Una cosa de nada. El poeta, en cuanto tal, trabaja y descubre en soledad, se separa del mundo, no co­noce otro deber que su lúcida y furibunda voluntad de claridad, de demolición del mito entrevisto, de re­ducción de lo que era único e inefable a la medida humana normal. El éxtasis o maraña donde se fijan sus miradas debe estar totalmente contenido en su co­razón, y filtrándose por un imperceptible proceso que se remonte por lo menos a su adolescencia, como en el lento aglutinarse de las sales y de los zumos de los que, según dicen, nacen las trufas. Nada de preexistente, ninguna autoridad exterior, práctica, puede pues ayu­darlo o guiarlo en el descubrimiento de la nueva tierra. Esta es algo tan carnalmente interior a él como el feto al útero. Si de veras se halla reduciendo a claridad un nuevo tema, un nuevo mundo (y poeta es sólo quien haga esto), por definición ningún otro puede estar al día sobre este tema, sobre ese mundo en gestación, excepto él que es también el árbitro. Inevitablemente, los consejos y los reclamos que le llegarán del exterior saldrán de una experiencia ya descontada de antema­no, reflejarán una temática y un gusto ya existentes, es decir, insistirán para que el poeta aproveche un terri­torio ya conocido, se finja a sí mismo no saber lo que ya sabe. En síntesis, las intervenciones doctrinales, prácti­cas —ya sean expresiones del consenso de los más com­petentes colegas, de los lectores mejor intencionados o de los padres más reverentes—, no pueden tender si­no a rechazar al poeta hacia la literatura, a impedirle que desarrolle su tarea específica de conquistar tierras desconocidas. La sujeción ideológica ejercida sobre el acto de la poesía transforma, sin más, a los leopardos y a las águilas en corderillos y perros falderos. En otras palabras, instaura la Arcadia.

Aquí se aprecia la importancia de la cultura del poeta, ese imperativo por el cual en su vida cotidia­na debe tender a convertirse en el más culto de los contemporáneos. Si el poeta busca de veras claridad y espera exorcizar sus mitos transformándolos en fi­guras, no cabe duda que sólo podrá decir que lo ha logrado cuando esa claridad lo sea para todos, un bien común en el que pueda reconocerse la cultura general de su tiempo. ¿Y qué significa esto sino que el estilo, el tono, el territorio por él descubierto, se incorporarán naturalmente al panorama histórico de su generación y contribuirán a componer el nuevo horizonte, la con­ciencia, fruto como son de un auténtico estupor que sólo los más progresistas y desprejuiciados medios de investigación han podido resolver en humano lengua­je? Pero —obsérvese— auténtico estupor significa estu­por auténtico, vale decir no falaz, vale decir ese residuo irracional que continúa siendo tal a la luz de la más científica teoría de la época. Antes de ser poetas somos hombres, es decir, conciencias que tienen el deber de darse, sometiéndose a la escuela social de la experien­cia, el mayor conocimiento posible.
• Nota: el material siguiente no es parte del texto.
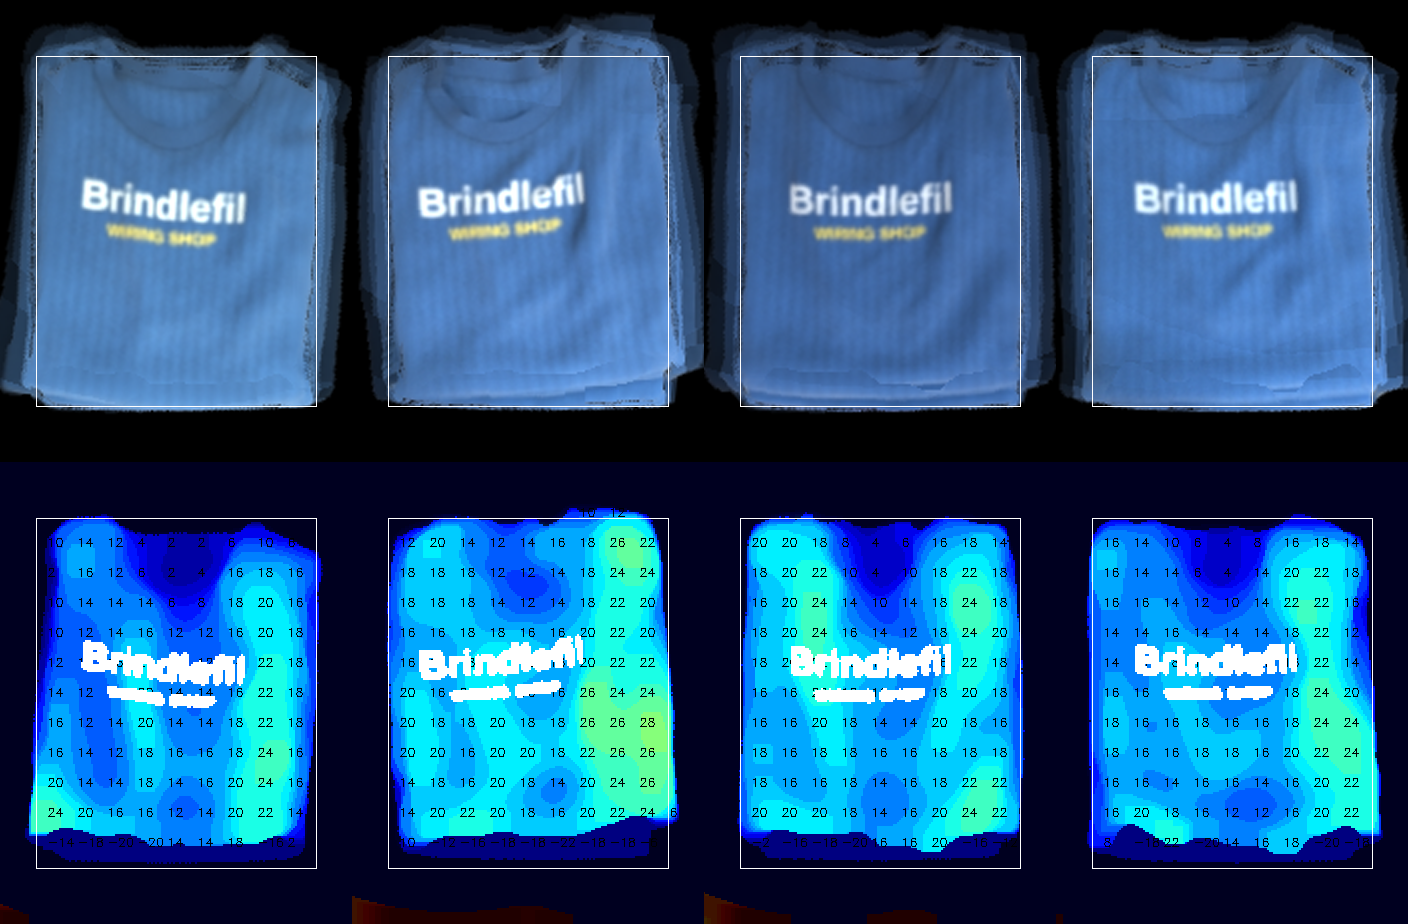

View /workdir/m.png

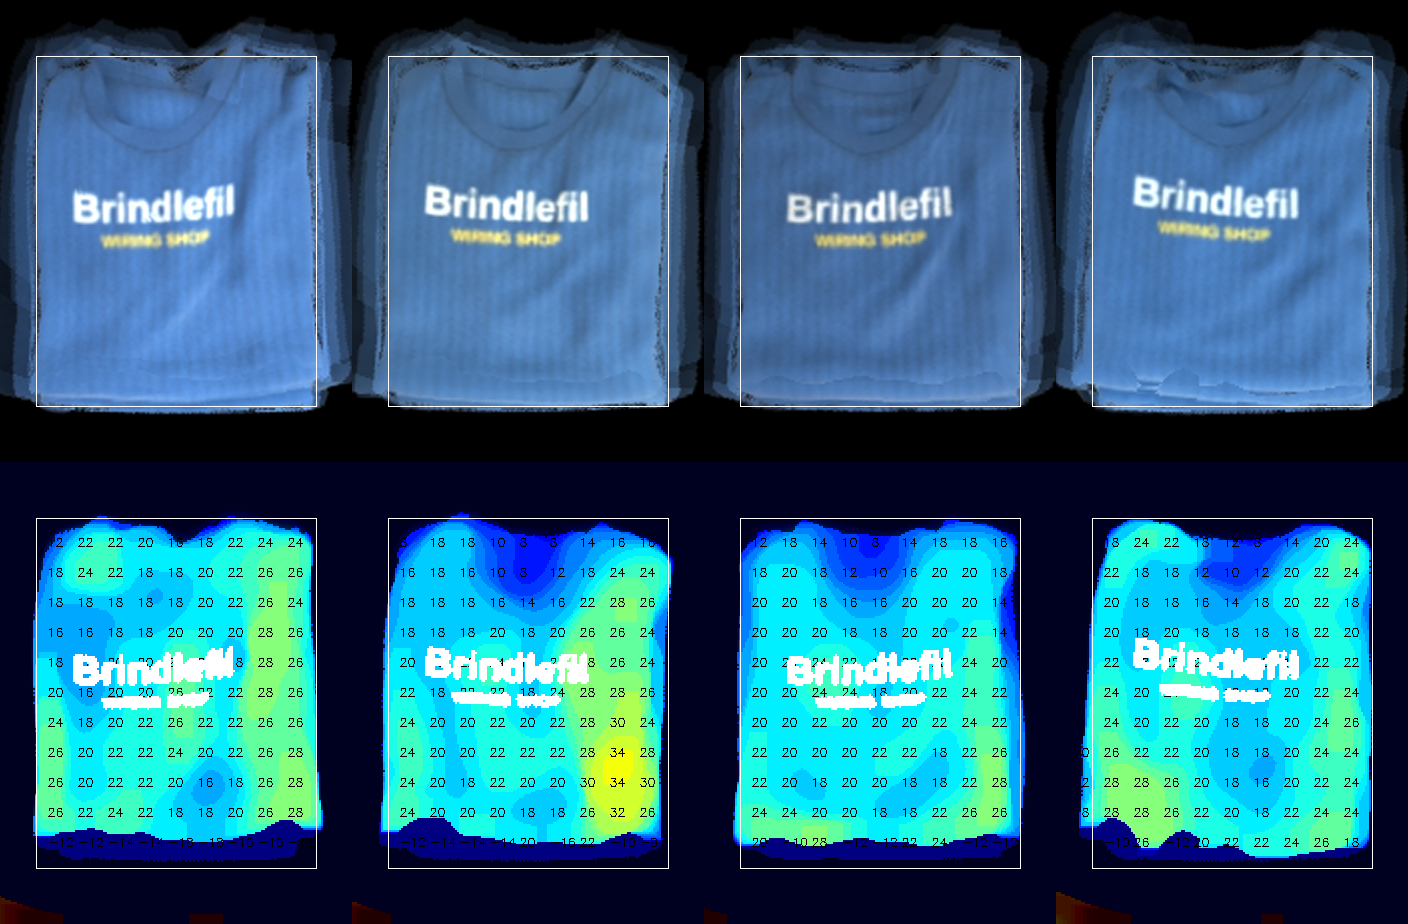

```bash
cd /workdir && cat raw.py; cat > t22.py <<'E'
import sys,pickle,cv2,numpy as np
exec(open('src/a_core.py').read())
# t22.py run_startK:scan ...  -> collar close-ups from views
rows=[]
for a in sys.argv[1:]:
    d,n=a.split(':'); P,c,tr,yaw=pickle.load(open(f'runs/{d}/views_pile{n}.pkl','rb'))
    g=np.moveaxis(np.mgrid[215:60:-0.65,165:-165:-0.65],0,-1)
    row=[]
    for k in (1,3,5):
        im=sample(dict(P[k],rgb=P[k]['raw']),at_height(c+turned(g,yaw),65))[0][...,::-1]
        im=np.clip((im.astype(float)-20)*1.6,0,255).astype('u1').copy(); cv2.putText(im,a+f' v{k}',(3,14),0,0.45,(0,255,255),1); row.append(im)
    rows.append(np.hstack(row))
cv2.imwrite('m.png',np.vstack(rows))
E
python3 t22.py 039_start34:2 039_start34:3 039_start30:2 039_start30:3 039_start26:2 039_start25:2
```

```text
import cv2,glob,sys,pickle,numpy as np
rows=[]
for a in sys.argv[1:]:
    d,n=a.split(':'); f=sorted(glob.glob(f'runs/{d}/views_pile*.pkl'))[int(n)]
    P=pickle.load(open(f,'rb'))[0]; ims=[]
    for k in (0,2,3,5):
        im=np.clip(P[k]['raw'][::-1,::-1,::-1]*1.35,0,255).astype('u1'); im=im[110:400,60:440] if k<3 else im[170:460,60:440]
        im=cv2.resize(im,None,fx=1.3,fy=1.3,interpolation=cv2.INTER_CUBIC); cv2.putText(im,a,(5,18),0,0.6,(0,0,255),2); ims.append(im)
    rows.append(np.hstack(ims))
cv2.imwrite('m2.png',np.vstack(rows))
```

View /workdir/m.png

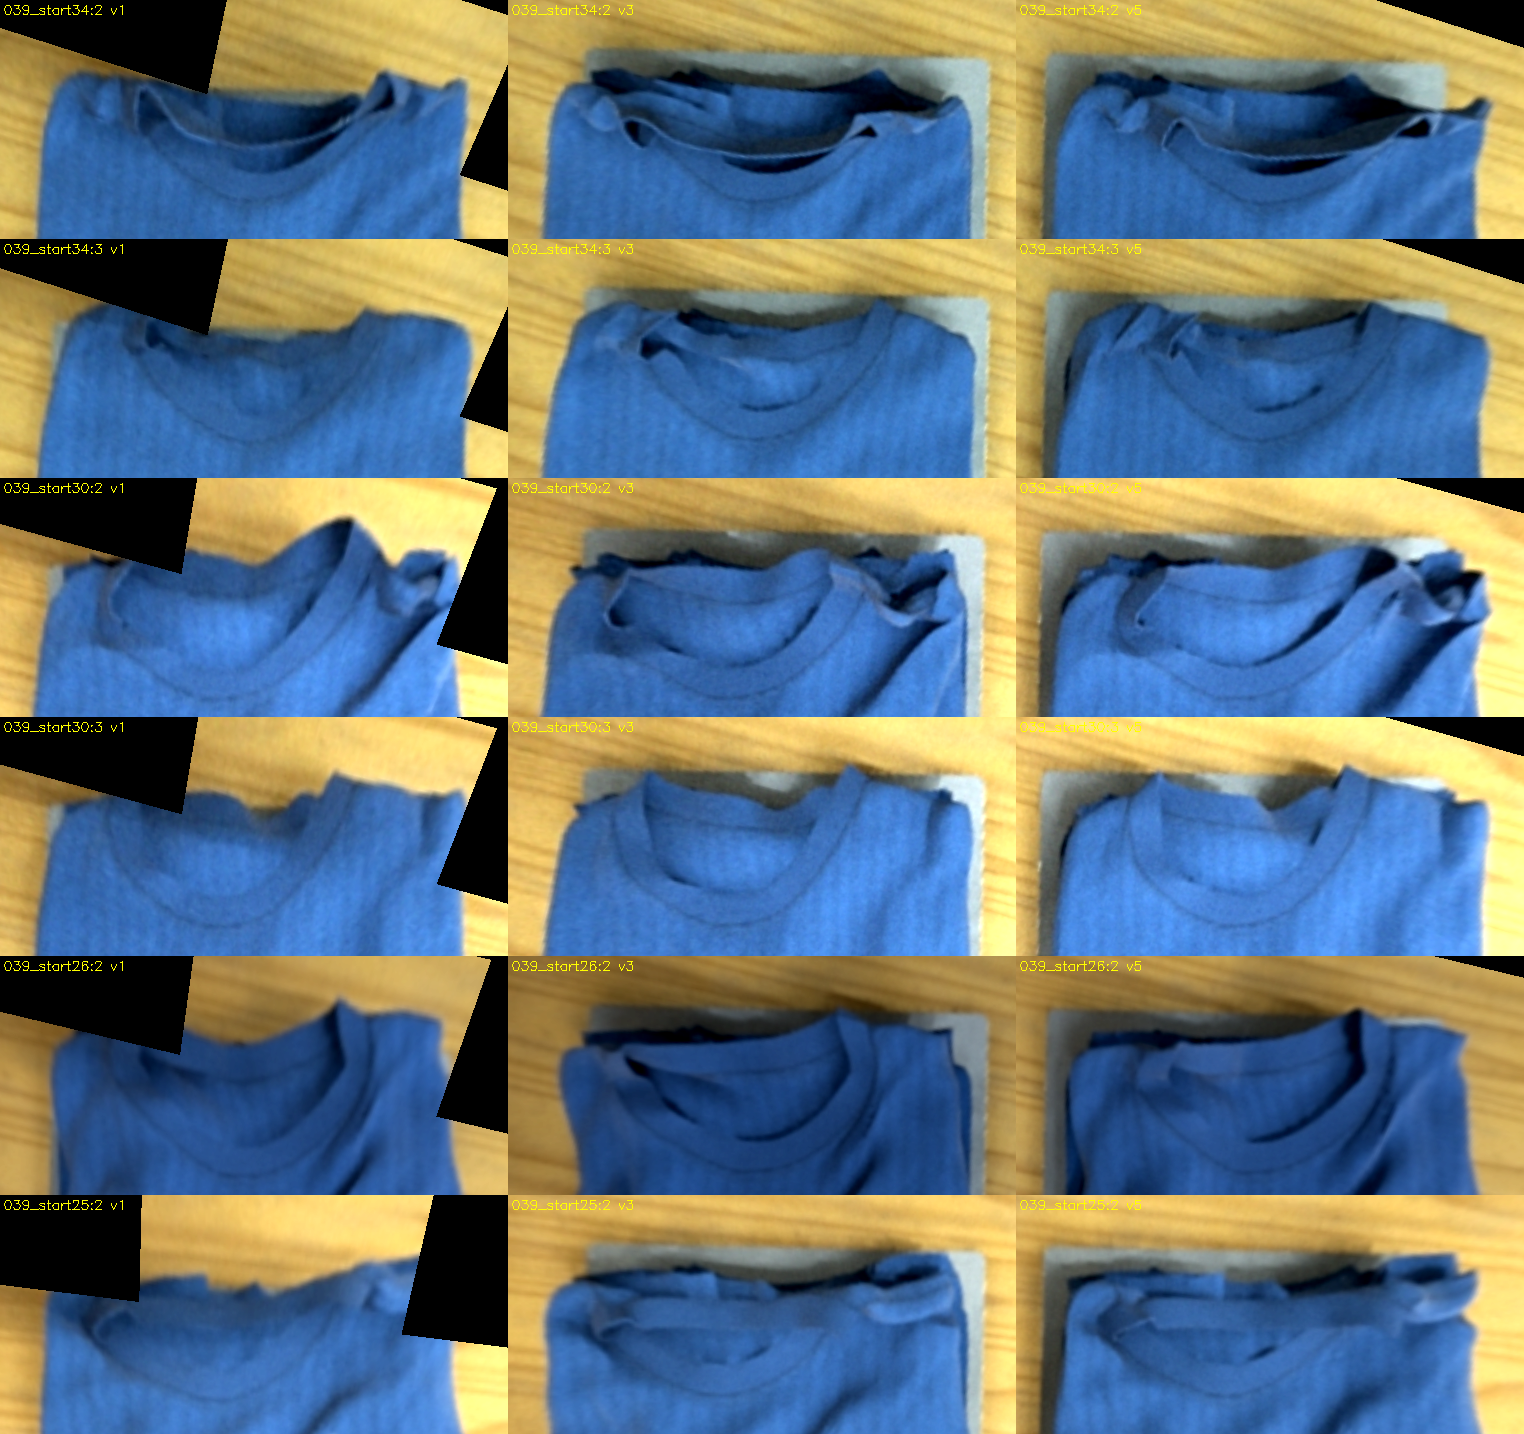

En cambio, todos los consejos, las reprimendas que los responsables de una generación dirigen a los poetas en cuanto tales, son en pocas palabras superfluos, exteriores, indecentes, como los consejos que la madre solía dar antaño a la hija en vísperas de la boda. El poeta verdadero ya se los ha dirigido a sí mismo, haciéndose culto. Mejor sería exhortar con vigor a la cultura y al conocimiento a los candidatos a la vida social —los jóvenes literatos, inge­nieros, seminaristas— e inculcarles que la dirección de la vida interior es una sola, la incansable demolición de los mitos, la reducción de toda perplejidad de estupor a claridad. Y luego, si alguno de ellos afirma que es poeta y da razonables esperanzas, dejarlo que se hunda en el abismo de su inquietud y esperar las consecuencias. Nadie que no sea él puede hallar el camino verdadero, pues sólo él conoce la meta.

Jardines zoológicos, Regent’s Park, Marylebone, Londres, 1835.

* Fechado en el manuscrito: 31 de diciembre-8 de enero de 1949. Pu­blicado en Il sentiero dell’arte, Pesaro, 15 de marzo de 1949. Luego, Pavese agregó algunas leves correcciones para publicarlo en Cultura e realtà, donde apareció póstumamente, en el núm. 2 (julio-agosto de 1950). La versión que publicamos es la correcta.

Este ensayo pertenece al libro El oficio de poeta, de Cesare Pavese (selección y traducción de Rodolfo Alonso y Hugo Gola, Duino, Buenos Aires, 2018).